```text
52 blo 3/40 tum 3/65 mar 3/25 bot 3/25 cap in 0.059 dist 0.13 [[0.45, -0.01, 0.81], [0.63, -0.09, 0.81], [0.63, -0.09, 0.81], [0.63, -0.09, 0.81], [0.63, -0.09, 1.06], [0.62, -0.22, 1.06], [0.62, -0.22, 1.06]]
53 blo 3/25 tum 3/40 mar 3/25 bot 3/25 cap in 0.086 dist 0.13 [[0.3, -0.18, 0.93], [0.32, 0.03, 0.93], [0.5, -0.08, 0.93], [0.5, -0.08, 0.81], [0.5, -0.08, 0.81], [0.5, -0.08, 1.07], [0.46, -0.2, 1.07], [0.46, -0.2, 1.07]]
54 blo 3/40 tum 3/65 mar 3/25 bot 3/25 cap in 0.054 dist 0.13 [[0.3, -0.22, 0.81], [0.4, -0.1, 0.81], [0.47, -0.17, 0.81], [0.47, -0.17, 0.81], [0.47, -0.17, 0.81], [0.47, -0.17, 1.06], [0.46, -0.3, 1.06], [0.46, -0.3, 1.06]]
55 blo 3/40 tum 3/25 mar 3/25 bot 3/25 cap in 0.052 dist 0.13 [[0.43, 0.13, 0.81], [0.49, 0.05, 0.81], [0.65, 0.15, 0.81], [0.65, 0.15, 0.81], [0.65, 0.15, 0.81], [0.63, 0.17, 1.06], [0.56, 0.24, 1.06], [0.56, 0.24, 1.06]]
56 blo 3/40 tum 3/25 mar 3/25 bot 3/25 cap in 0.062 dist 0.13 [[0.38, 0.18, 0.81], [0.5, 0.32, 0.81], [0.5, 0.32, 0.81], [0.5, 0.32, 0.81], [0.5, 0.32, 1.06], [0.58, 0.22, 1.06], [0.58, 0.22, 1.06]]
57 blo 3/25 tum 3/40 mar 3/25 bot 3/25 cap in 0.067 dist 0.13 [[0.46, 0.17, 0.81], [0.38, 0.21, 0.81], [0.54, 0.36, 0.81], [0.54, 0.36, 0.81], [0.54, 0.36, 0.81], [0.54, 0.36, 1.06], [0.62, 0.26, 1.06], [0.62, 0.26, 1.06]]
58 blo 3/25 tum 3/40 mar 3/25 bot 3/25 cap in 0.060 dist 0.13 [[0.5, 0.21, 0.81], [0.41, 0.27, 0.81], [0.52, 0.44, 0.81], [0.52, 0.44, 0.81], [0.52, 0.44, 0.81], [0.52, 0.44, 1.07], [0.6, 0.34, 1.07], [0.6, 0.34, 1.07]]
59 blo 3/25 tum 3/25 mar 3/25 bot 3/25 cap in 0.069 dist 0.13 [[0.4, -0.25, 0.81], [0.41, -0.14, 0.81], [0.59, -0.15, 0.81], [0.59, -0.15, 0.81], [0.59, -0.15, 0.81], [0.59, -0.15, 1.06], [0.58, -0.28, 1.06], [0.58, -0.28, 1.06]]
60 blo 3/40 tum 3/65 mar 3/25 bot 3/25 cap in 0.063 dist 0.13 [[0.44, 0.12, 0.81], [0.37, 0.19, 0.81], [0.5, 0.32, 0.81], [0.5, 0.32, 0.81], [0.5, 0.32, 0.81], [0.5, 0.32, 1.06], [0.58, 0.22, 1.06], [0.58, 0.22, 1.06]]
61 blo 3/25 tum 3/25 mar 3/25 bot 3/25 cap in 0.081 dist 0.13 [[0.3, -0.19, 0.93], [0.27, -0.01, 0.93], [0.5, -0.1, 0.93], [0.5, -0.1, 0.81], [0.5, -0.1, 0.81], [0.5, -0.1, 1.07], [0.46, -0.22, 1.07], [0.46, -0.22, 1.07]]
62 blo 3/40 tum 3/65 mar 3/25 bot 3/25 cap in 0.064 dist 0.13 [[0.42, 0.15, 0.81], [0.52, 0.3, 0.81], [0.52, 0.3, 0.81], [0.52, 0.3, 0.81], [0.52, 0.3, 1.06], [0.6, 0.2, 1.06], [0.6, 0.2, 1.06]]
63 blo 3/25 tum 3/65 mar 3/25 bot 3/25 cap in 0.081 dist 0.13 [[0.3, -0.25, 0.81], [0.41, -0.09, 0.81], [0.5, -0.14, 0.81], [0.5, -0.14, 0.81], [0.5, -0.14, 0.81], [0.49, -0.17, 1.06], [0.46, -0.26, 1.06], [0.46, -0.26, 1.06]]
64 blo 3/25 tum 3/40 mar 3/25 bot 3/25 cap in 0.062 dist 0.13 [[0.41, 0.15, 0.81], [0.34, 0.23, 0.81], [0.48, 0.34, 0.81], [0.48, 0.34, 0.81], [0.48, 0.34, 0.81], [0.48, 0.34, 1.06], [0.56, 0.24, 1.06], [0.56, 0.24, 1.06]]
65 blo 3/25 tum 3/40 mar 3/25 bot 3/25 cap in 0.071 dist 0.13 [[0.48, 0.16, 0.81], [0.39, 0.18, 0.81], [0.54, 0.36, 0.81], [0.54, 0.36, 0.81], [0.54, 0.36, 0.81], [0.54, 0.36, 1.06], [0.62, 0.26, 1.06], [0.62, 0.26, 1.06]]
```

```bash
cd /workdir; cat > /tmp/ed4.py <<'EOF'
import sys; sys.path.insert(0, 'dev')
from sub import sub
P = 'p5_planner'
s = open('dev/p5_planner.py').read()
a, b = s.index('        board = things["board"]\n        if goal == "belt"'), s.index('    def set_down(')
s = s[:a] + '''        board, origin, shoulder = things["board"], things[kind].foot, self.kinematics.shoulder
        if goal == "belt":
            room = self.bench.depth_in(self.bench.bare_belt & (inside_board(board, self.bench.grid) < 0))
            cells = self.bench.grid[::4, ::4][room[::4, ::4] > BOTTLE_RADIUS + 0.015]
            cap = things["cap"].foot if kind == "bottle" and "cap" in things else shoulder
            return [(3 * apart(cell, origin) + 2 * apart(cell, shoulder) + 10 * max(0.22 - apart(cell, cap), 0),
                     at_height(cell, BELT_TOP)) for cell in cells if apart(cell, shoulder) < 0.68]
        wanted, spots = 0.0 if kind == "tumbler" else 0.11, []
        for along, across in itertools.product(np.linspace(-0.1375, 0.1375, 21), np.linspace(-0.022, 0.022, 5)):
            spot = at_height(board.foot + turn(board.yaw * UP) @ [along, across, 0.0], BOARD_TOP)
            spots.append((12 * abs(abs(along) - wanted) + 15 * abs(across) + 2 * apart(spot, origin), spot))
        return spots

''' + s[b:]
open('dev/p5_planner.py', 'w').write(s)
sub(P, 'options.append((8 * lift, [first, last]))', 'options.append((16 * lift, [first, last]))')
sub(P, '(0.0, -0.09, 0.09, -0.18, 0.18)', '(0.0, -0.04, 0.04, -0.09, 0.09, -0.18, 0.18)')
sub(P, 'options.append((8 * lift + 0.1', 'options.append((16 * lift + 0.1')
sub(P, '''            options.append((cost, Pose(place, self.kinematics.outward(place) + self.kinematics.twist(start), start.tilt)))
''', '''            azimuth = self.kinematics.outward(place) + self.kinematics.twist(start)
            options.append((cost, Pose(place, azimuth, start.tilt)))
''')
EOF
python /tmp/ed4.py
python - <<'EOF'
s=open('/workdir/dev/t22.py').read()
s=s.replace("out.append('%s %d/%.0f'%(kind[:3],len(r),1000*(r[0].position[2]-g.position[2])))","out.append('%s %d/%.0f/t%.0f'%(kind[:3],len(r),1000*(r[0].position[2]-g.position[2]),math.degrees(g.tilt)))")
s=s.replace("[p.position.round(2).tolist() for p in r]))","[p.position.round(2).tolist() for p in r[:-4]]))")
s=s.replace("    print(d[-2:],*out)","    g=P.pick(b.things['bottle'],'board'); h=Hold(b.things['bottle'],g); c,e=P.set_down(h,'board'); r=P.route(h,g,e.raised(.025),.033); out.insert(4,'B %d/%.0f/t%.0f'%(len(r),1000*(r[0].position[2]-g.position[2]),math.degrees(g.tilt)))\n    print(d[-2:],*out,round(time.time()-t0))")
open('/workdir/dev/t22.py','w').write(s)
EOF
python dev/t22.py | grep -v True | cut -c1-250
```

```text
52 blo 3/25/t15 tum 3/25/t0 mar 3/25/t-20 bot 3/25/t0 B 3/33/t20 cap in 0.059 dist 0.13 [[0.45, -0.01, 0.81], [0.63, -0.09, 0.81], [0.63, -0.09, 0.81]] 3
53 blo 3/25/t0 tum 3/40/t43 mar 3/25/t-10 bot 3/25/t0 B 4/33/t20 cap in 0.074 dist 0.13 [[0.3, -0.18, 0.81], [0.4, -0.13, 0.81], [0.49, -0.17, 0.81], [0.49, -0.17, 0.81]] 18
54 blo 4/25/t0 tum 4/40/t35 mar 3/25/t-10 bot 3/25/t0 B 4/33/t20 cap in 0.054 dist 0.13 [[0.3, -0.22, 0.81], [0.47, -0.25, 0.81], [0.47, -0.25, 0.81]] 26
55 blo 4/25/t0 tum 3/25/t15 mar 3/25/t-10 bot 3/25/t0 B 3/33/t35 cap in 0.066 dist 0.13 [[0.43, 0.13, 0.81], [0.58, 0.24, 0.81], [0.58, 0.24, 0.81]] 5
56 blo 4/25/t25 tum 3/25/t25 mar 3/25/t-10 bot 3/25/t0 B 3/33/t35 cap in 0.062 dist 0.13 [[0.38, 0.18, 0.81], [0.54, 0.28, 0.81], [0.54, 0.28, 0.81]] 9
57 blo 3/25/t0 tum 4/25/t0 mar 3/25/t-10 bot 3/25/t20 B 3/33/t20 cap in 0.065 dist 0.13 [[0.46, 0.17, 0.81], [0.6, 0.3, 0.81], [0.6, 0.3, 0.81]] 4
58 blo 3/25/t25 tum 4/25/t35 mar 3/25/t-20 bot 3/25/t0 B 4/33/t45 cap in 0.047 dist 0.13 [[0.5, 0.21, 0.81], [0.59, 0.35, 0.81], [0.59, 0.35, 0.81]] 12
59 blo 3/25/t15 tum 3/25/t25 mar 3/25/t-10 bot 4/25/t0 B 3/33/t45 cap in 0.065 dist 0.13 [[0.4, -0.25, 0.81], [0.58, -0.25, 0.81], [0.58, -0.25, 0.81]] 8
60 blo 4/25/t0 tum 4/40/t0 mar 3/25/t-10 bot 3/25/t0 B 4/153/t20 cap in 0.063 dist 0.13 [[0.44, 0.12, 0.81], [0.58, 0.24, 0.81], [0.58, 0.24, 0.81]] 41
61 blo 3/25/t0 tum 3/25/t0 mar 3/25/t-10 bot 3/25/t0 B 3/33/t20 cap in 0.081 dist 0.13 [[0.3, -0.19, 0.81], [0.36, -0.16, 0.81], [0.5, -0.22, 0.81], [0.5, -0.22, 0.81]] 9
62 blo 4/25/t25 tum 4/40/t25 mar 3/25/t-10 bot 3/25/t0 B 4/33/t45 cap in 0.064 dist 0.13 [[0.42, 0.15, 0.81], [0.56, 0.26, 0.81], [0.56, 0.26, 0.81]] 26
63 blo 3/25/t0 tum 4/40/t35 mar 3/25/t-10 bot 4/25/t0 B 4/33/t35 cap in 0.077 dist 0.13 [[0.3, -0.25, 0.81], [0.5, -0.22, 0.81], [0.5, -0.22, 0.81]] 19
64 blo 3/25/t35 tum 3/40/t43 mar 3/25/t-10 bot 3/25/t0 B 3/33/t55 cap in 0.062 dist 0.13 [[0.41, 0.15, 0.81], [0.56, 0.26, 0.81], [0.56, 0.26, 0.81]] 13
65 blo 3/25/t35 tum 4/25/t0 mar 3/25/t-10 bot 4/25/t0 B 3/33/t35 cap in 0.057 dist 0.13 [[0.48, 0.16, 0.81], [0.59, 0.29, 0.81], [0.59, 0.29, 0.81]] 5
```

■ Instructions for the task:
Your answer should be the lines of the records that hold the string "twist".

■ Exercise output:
sub(P, '''            options.append((cost, Pose(place, self.kinematics.outward(place) + self.kinematics.twist(start), start.tilt)))
''', '''            azimuth = self.kinematics.outward(place) + self.kinematics.twist(start)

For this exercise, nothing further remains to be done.